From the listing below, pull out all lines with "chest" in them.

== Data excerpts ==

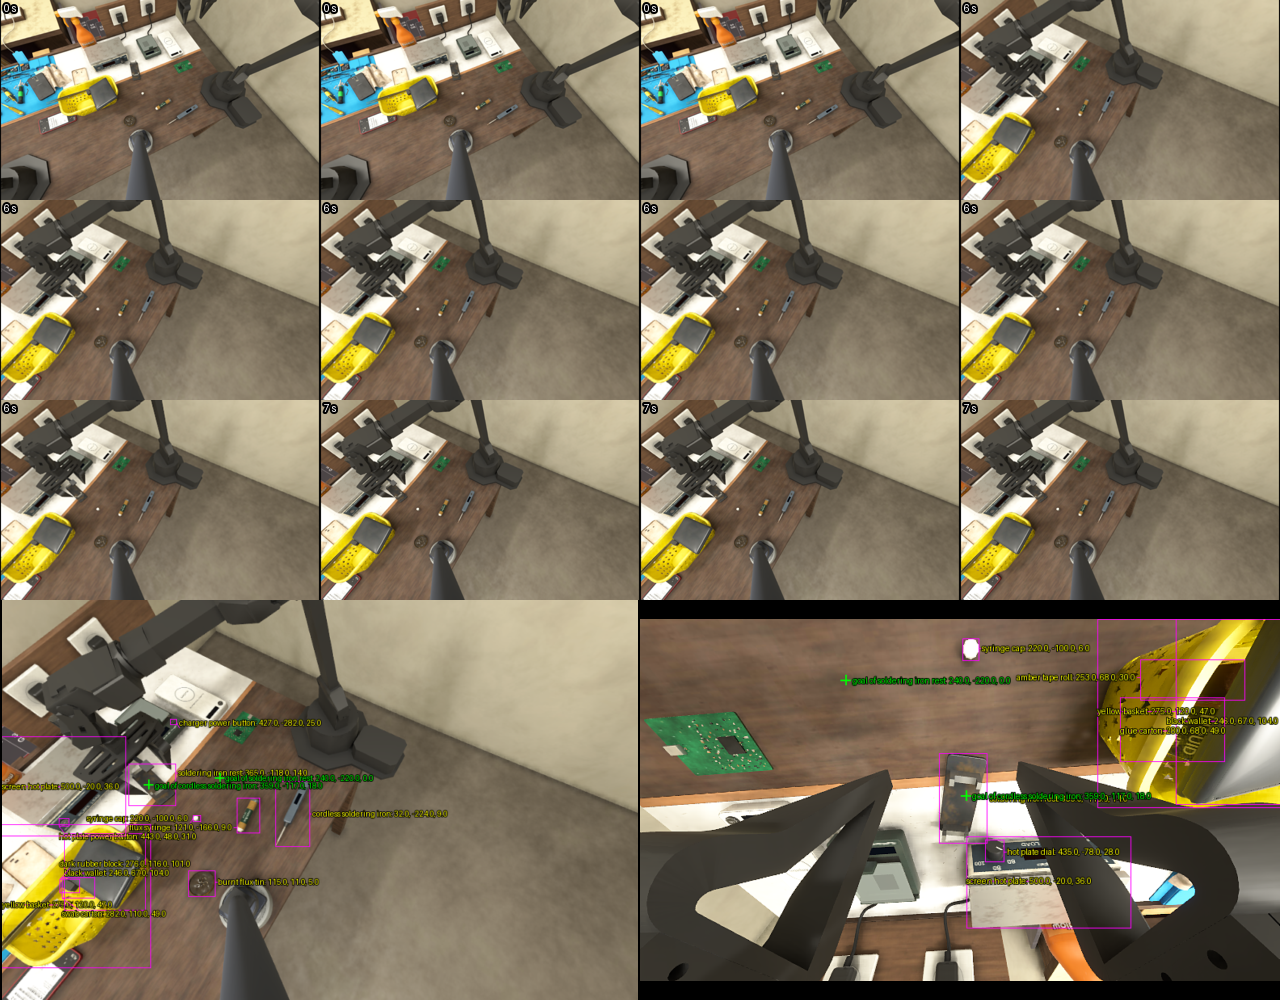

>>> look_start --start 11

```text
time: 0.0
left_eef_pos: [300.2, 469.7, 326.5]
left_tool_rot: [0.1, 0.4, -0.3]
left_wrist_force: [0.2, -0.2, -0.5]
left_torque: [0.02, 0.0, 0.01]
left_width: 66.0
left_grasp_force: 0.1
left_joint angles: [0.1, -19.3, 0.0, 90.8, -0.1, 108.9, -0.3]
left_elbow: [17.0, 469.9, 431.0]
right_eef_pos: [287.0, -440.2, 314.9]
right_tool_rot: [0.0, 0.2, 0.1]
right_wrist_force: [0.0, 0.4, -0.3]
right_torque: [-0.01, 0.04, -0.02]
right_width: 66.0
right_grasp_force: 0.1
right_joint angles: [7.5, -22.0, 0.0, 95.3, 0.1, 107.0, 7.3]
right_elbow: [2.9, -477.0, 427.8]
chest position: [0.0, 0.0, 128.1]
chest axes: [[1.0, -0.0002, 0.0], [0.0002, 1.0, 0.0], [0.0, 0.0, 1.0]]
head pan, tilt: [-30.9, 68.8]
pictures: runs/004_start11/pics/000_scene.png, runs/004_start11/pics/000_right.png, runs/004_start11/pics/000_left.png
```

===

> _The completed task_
chest position: [0.0, 0.0, 128.1]
chest axes: [[1.0, -0.0002, 0.0], [0.0002, 1.0, 0.0], [0.0, 0.0, 1.0]]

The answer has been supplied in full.